Students Rejuvenate Union of Churches Cemetery

Students help cleanup cemetery

Loudoun Valley High School students Elisabeth Harris (right) and Justine McDonald reset a leaning gravestone.

Students help cleanup cemetery

Andrew Masters cleans a broken gravestone before it is cemented and replaced on its footinging. [Photos courtesy A. Rose]

Andrew Masters, cemetery steward Paul Rose, and David Roberts at 2010 students cleanup

Andrew Masters, cemetery steward Paul Rose, and David Roberts.

The Waterford Foundation would like to express its sincere appreciation to students in the Advanced Placement U.S. history classes at Loudoun Valley High School and their teacher Susan Stevens, who on May 15 dedicated their time to maintenance and renewal of the Waterford Union of Churches Cemetery, on Fairfax Street in the village.

Students cleared branches from the grounds, trimmed shrubs and trees and hauled the debris from the cemetery, which has served as a burial ground for a “union of churches” since the early 1800s. After lunch the students commenced a careful, painstaking process of resetting gravestones, repairing broken ones, and cleaning moss and dirt from their surfaces, making them again readable.
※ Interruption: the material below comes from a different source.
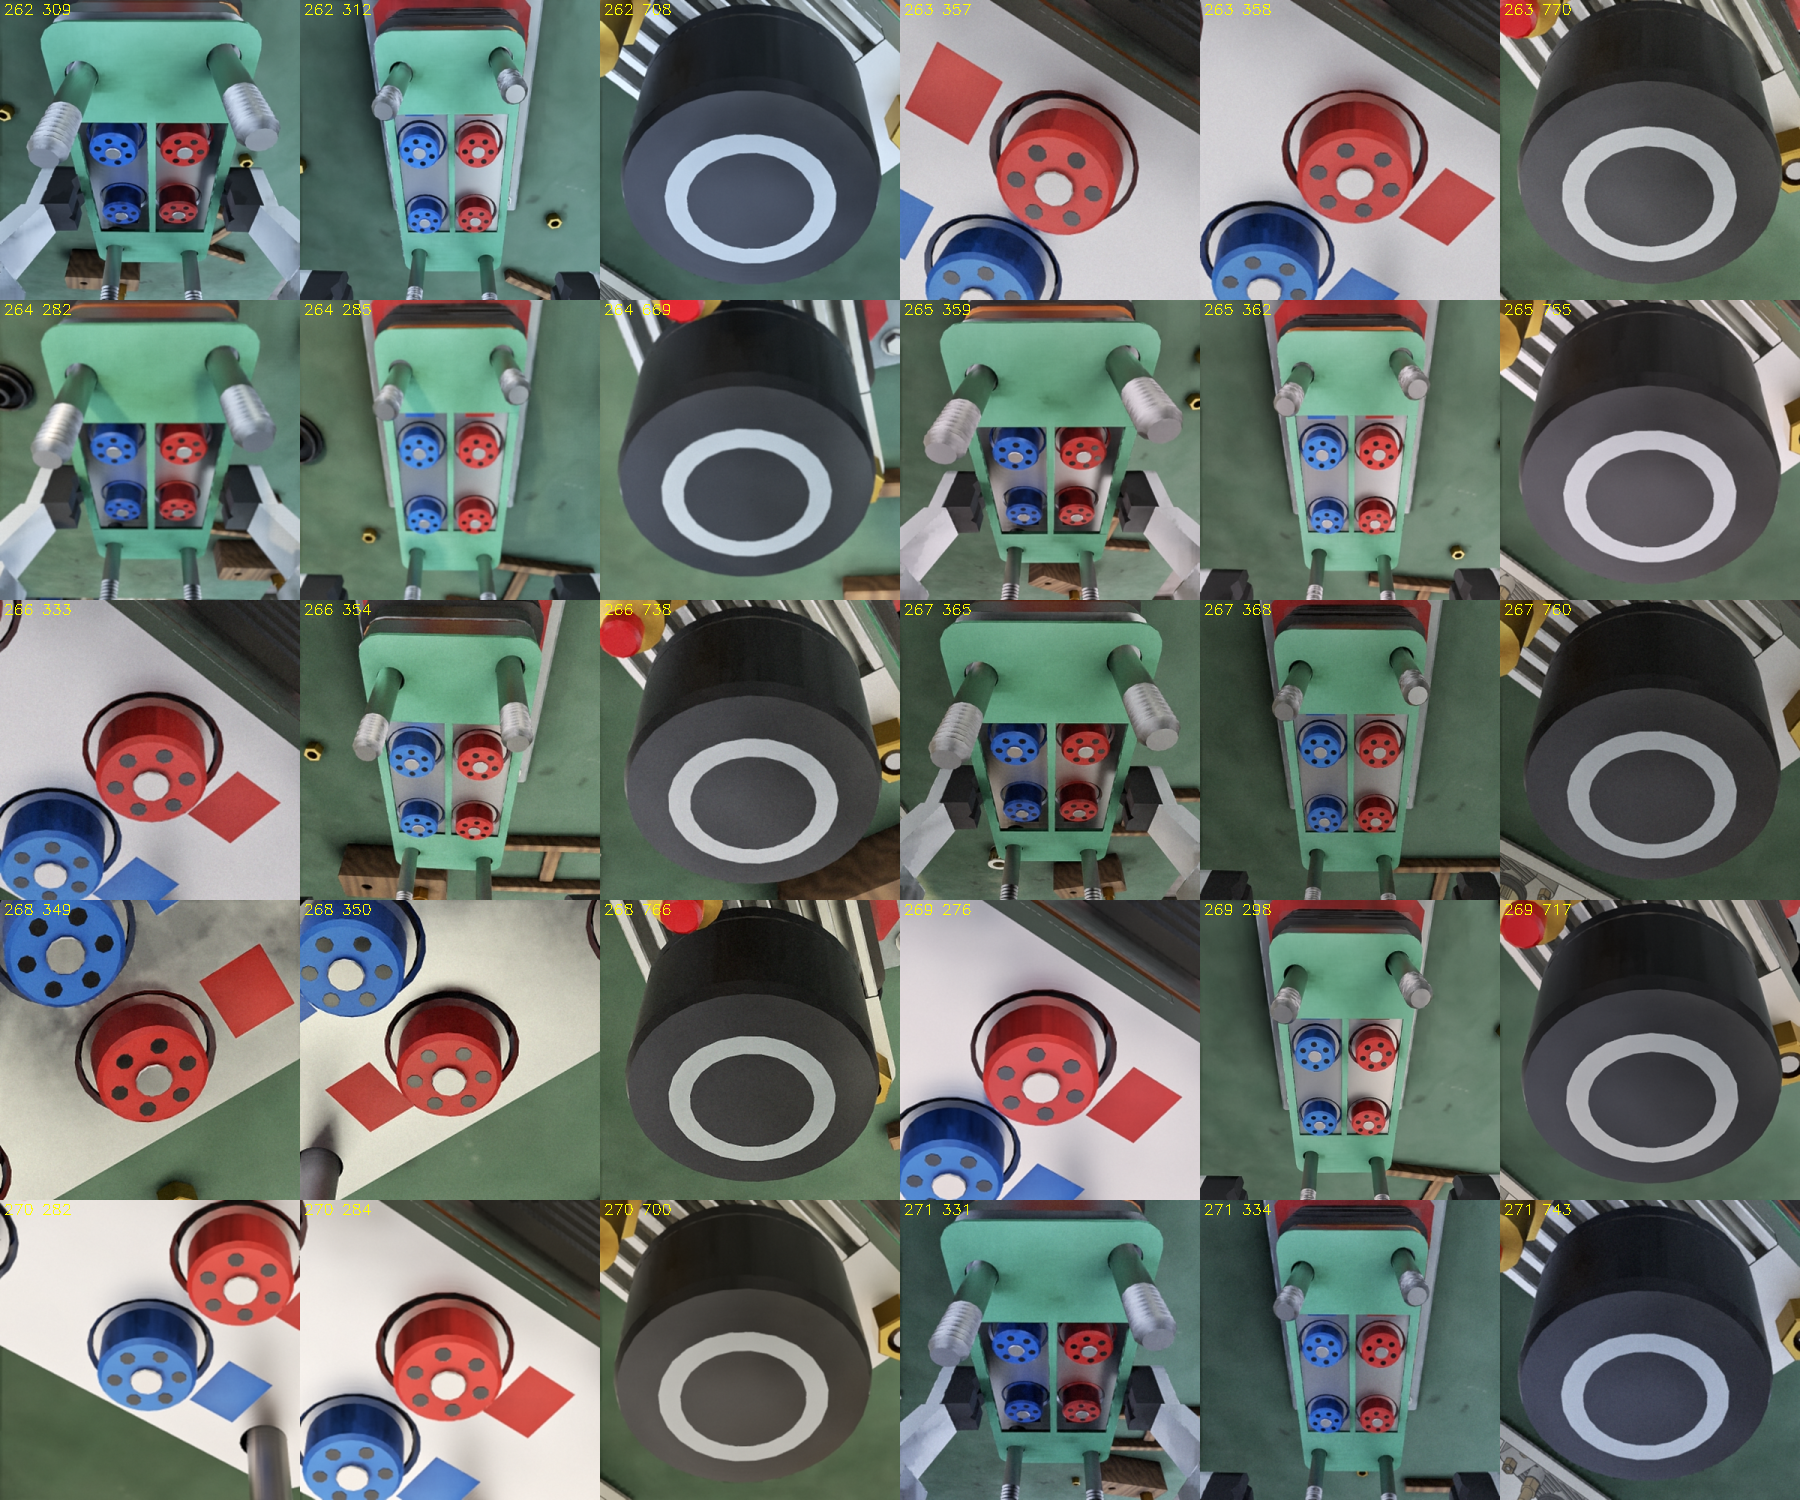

“For the second consecutive year your volunteer work in the historic Waterford Union Cemetery has made a tremendous improvement in the grounds and in the appearance of the monuments,” Trustees President Paul Rose wrote to the students. “You are a credit to Loudoun Valley High School, and to your instructor Ms. Stevens. Thank you for a job well done.”

 The Waterford Union of Churches Cemetery has served all Waterford denominations (albeit segregated into black and white sections), other than the Quakers—whose burying ground adjoins Fairfax Meetinghouse. Both Union and Confederate veterans lie there. Today the cemetery is overseen by a board of trustees that includes area residents and the Waterford Foundation, Inc.
The Union Cemetery was laid out early in the nineteenth century and was strictly segregated, with the black section to the rear. Both sections contain fine marble monuments, but many African Americans could afford no more than a roughly flat stone brought in from some field, or just a wooden marker that quickly weathered away. The resulting gaps in the rows testify eloquently to the inequalities of the day.

Civil War veterans of both races - and both armies - lie peaceably together in the same cemetery. Their graves bear appropriate military markers. One designates the grave of James Lewis (born 1844) who traveled to Pittsburgh during the war where he joined the 55th Massachusetts Infantry Regiment, a white-led black unit like the famous 54th that was immortalized in the film, Glory.